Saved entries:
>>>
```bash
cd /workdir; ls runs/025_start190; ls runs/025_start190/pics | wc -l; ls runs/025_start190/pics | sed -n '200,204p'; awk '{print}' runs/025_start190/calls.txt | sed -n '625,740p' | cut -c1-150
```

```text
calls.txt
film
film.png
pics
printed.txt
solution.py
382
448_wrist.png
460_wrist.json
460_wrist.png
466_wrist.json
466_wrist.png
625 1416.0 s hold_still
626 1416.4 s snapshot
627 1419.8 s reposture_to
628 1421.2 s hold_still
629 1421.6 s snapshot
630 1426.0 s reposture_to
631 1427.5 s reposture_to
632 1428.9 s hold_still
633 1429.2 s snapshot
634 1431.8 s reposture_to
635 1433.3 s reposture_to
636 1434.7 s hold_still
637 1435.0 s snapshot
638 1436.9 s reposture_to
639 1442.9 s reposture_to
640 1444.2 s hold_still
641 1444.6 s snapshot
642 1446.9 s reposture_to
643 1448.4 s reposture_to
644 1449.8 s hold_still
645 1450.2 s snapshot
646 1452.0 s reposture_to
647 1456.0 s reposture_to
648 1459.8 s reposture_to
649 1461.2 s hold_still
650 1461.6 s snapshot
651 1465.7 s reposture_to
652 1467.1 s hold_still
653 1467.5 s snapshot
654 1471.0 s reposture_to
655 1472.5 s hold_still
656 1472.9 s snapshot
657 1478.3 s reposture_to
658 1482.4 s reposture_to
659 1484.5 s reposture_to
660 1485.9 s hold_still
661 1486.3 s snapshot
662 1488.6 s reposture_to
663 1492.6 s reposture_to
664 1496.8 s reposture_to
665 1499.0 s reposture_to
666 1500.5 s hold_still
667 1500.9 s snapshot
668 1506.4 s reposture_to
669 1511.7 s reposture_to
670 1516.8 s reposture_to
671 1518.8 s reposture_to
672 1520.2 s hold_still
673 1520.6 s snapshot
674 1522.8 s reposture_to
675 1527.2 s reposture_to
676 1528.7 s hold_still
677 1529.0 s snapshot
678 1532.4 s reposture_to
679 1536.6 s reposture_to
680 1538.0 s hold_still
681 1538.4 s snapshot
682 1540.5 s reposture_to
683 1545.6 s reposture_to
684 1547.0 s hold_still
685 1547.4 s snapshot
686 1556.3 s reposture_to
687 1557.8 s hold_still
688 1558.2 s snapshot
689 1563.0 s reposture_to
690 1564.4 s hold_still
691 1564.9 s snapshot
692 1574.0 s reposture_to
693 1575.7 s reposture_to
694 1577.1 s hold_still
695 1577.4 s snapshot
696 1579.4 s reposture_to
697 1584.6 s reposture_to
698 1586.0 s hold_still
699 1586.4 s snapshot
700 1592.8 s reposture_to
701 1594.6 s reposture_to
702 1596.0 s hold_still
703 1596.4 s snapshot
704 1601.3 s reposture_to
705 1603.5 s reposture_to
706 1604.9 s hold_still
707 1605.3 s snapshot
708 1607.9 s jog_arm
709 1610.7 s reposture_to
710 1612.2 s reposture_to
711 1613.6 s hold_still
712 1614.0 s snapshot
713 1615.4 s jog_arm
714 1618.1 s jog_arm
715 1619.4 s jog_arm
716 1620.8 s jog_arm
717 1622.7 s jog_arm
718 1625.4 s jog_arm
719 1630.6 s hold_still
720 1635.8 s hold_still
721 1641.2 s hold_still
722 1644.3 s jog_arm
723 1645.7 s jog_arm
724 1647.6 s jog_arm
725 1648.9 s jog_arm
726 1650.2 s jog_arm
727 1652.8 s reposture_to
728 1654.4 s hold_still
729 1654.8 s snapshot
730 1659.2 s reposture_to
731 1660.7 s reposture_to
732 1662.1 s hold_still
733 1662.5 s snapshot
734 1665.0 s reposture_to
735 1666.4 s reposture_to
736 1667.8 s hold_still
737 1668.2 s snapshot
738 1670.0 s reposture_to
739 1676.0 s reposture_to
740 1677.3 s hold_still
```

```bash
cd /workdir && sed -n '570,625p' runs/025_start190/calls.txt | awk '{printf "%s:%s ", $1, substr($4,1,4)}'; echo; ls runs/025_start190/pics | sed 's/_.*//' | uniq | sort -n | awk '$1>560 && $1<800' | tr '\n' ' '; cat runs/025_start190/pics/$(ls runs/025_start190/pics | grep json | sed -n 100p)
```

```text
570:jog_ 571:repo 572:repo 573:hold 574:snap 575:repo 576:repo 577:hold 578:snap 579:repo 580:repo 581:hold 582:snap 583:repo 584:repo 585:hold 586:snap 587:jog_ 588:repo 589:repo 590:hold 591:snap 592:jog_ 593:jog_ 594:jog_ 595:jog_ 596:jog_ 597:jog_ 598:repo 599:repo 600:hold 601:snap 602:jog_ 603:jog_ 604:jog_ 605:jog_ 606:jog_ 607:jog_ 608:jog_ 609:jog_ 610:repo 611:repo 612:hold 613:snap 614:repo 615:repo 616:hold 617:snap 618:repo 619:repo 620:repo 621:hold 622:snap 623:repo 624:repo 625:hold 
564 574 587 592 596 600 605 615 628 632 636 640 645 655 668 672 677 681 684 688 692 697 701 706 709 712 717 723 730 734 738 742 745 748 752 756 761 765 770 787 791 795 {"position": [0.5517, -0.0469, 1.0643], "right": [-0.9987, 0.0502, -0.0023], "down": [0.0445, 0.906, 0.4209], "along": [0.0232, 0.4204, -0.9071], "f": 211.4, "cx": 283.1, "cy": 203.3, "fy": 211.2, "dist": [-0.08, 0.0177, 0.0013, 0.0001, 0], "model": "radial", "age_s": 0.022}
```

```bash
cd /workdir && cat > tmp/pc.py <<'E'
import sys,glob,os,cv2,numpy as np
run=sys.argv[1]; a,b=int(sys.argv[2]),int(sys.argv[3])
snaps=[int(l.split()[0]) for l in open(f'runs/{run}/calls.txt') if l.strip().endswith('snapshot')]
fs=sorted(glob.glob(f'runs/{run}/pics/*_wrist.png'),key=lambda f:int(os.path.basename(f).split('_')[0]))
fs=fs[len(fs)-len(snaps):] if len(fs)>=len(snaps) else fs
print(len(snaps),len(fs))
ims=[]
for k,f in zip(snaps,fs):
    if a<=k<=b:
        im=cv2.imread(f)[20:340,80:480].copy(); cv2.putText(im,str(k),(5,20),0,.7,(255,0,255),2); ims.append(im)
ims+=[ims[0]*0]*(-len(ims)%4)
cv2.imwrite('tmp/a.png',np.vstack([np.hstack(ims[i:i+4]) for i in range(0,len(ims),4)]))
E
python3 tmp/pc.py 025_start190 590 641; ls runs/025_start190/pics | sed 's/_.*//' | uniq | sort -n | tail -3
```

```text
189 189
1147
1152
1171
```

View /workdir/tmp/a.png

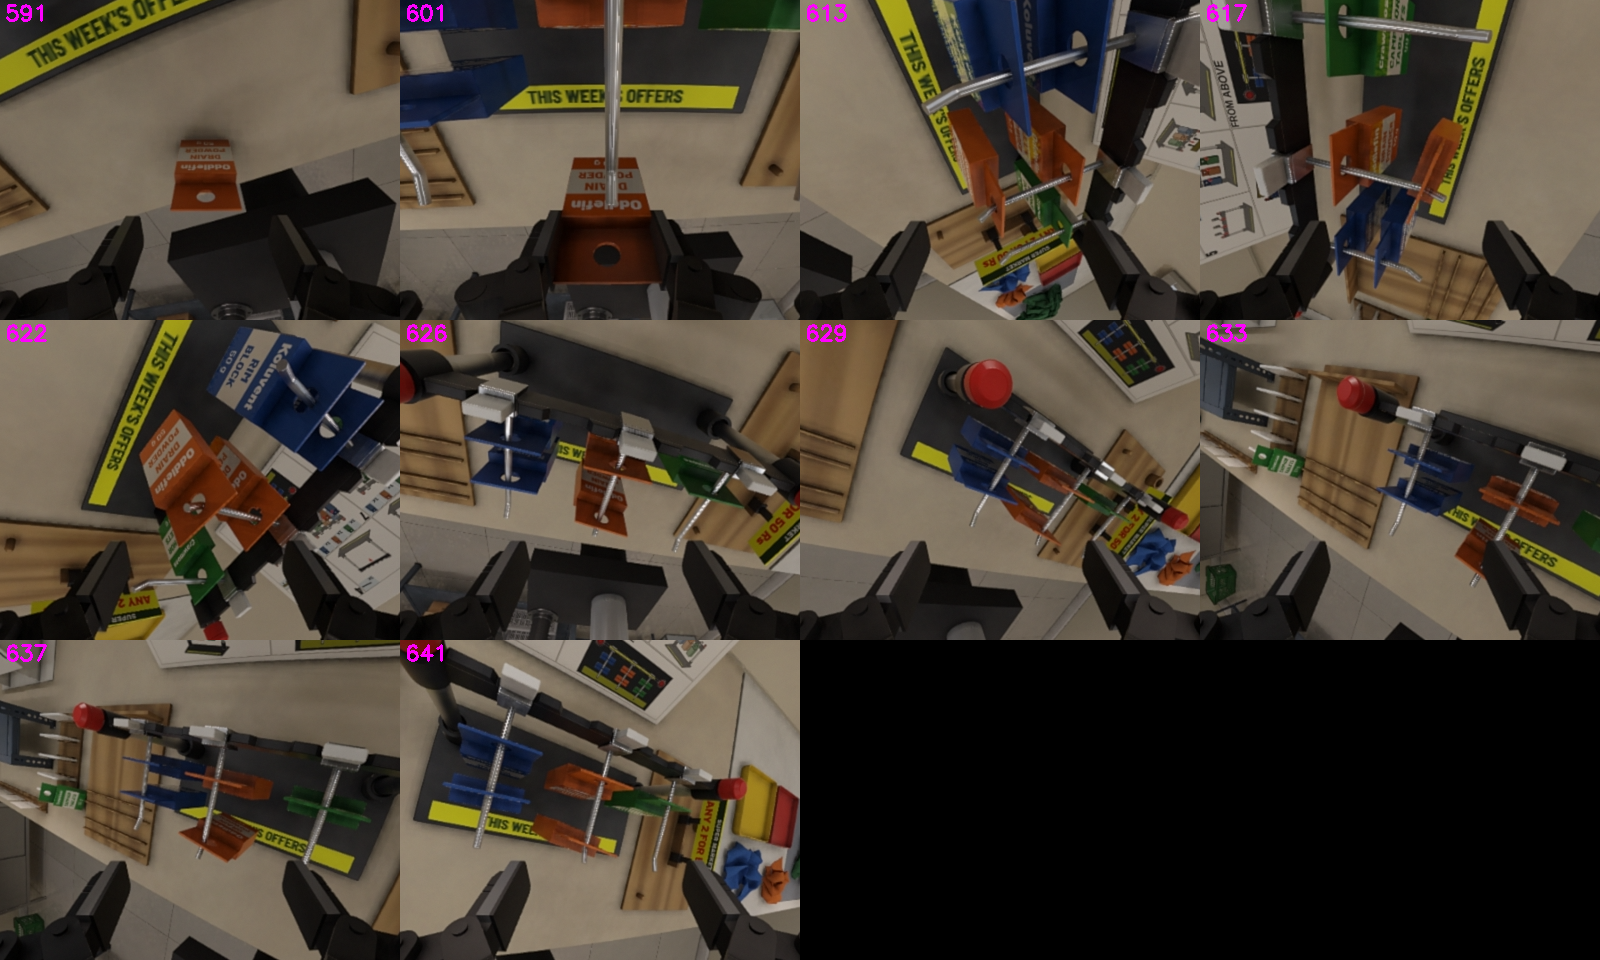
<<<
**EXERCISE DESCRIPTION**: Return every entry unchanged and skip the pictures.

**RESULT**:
```bash
cd /workdir; ls runs/025_start190; ls runs/025_start190/pics | wc -l; ls runs/025_start190/pics | sed -n '200,204p'; awk '{print}' runs/025_start190/calls.txt | sed -n '625,740p' | cut -c1-150
```

```text
calls.txt
film
film.png
pics
printed.txt
solution.py
382
448_wrist.png
460_wrist.json
460_wrist.png
466_wrist.json
466_wrist.png
625 1416.0 s hold_still
626 1416.4 s snapshot
627 1419.8 s reposture_to
628 1421.2 s hold_still
629 1421.6 s snapshot
630 1426.0 s reposture_to
631 1427.5 s reposture_to
632 1428.9 s hold_still
633 1429.2 s snapshot
634 1431.8 s reposture_to
635 1433.3 s reposture_to
636 1434.7 s hold_still
637 1435.0 s snapshot
638 1436.9 s reposture_to
639 1442.9 s reposture_to
640 1444.2 s hold_still
641 1444.6 s snapshot
642 1446.9 s reposture_to
643 1448.4 s reposture_to
644 1449.8 s hold_still
645 1450.2 s snapshot
646 1452.0 s reposture_to
647 1456.0 s reposture_to
648 1459.8 s reposture_to
649 1461.2 s hold_still
650 1461.6 s snapshot
651 1465.7 s reposture_to
652 1467.1 s hold_still
653 1467.5 s snapshot
654 1471.0 s reposture_to
655 1472.5 s hold_still
656 1472.9 s snapshot
657 1478.3 s reposture_to
658 1482.4 s reposture_to
659 1484.5 s reposture_to
660 1485.9 s hold_still
661 1486.3 s snapshot
662 1488.6 s reposture_to
663 1492.6 s reposture_to
664 1496.8 s reposture_to
665 1499.0 s reposture_to
666 1500.5 s hold_still
667 1500.9 s snapshot
668 1506.4 s reposture_to
669 1511.7 s reposture_to
670 1516.8 s reposture_to
671 1518.8 s reposture_to
672 1520.2 s hold_still
673 1520.6 s snapshot
674 1522.8 s reposture_to
675 1527.2 s reposture_to
676 1528.7 s hold_still
677 1529.0 s snapshot
678 1532.4 s reposture_to
679 1536.6 s reposture_to
680 1538.0 s hold_still
681 1538.4 s snapshot
682 1540.5 s reposture_to
683 1545.6 s reposture_to
684 1547.0 s hold_still
685 1547.4 s snapshot
686 1556.3 s reposture_to
687 1557.8 s hold_still
688 1558.2 s snapshot
689 1563.0 s reposture_to
690 1564.4 s hold_still
691 1564.9 s snapshot
692 1574.0 s reposture_to
693 1575.7 s reposture_to
694 1577.1 s hold_still
695 1577.4 s snapshot
696 1579.4 s reposture_to
697 1584.6 s reposture_to
698 1586.0 s hold_still
699 1586.4 s snapshot
700 1592.8 s reposture_to
701 1594.6 s reposture_to
702 1596.0 s hold_still
703 1596.4 s snapshot
704 1601.3 s reposture_to
705 1603.5 s reposture_to
706 1604.9 s hold_still
707 1605.3 s snapshot
708 1607.9 s jog_arm
709 1610.7 s reposture_to
710 1612.2 s reposture_to
711 1613.6 s hold_still
712 1614.0 s snapshot
713 1615.4 s jog_arm
714 1618.1 s jog_arm
715 1619.4 s jog_arm
716 1620.8 s jog_arm
717 1622.7 s jog_arm
718 1625.4 s jog_arm
719 1630.6 s hold_still
720 1635.8 s hold_still
721 1641.2 s hold_still
722 1644.3 s jog_arm
723 1645.7 s jog_arm
724 1647.6 s jog_arm
725 1648.9 s jog_arm
726 1650.2 s jog_arm
727 1652.8 s reposture_to
728 1654.4 s hold_still
729 1654.8 s snapshot
730 1659.2 s reposture_to
731 1660.7 s reposture_to
732 1662.1 s hold_still
733 1662.5 s snapshot
734 1665.0 s reposture_to
735 1666.4 s reposture_to
736 1667.8 s hold_still
737 1668.2 s snapshot
738 1670.0 s reposture_to
739 1676.0 s reposture_to
740 1677.3 s hold_still
```

```bash
cd /workdir && sed -n '570,625p' runs/025_start190/calls.txt | awk '{printf "%s:%s ", $1, substr($4,1,4)}'; echo; ls runs/025_start190/pics | sed 's/_.*//' | uniq | sort -n | awk '$1>560 && $1<800' | tr '\n' ' '; cat runs/025_start190/pics/$(ls runs/025_start190/pics | grep json | sed -n 100p)
```

```text
570:jog_ 571:repo 572:repo 573:hold 574:snap 575:repo 576:repo 577:hold 578:snap 579:repo 580:repo 581:hold 582:snap 583:repo 584:repo 585:hold 586:snap 587:jog_ 588:repo 589:repo 590:hold 591:snap 592:jog_ 593:jog_ 594:jog_ 595:jog_ 596:jog_ 597:jog_ 598:repo 599:repo 600:hold 601:snap 602:jog_ 603:jog_ 604:jog_ 605:jog_ 606:jog_ 607:jog_ 608:jog_ 609:jog_ 610:repo 611:repo 612:hold 613:snap 614:repo 615:repo 616:hold 617:snap 618:repo 619:repo 620:repo 621:hold 622:snap 623:repo 624:repo 625:hold 
564 574 587 592 596 600 605 615 628 632 636 640 645 655 668 672 677 681 684 688 692 697 701 706 709 712 717 723 730 734 738 742 745 748 752 756 761 765 770 787 791 795 {"position": [0.5517, -0.0469, 1.0643], "right": [-0.9987, 0.0502, -0.0023], "down": [0.0445, 0.906, 0.4209], "along": [0.0232, 0.4204, -0.9071], "f": 211.4, "cx": 283.1, "cy": 203.3, "fy": 211.2, "dist": [-0.08, 0.0177, 0.0013, 0.0001, 0], "model": "radial", "age_s": 0.022}
```

```bash
cd /workdir && cat > tmp/pc.py <<'E'
import sys,glob,os,cv2,numpy as np
run=sys.argv[1]; a,b=int(sys.argv[2]),int(sys.argv[3])
snaps=[int(l.split()[0]) for l in open(f'runs/{run}/calls.txt') if l.strip().endswith('snapshot')]
fs=sorted(glob.glob(f'runs/{run}/pics/*_wrist.png'),key=lambda f:int(os.path.basename(f).split('_')[0]))
fs=fs[len(fs)-len(snaps):] if len(fs)>=len(snaps) else fs
print(len(snaps),len(fs))
ims=[]
for k,f in zip(snaps,fs):
    if a<=k<=b:
        im=cv2.imread(f)[20:340,80:480].copy(); cv2.putText(im,str(k),(5,20),0,.7,(255,0,255),2); ims.append(im)
ims+=[ims[0]*0]*(-len(ims)%4)
cv2.imwrite('tmp/a.png',np.vstack([np.hstack(ims[i:i+4]) for i in range(0,len(ims),4)]))
E
python3 tmp/pc.py 025_start190 590 641; ls runs/025_start190/pics | sed 's/_.*//' | uniq | sort -n | tail -3
```

```text
189 189
1147
1152
1171
```

View /workdir/tmp/a.png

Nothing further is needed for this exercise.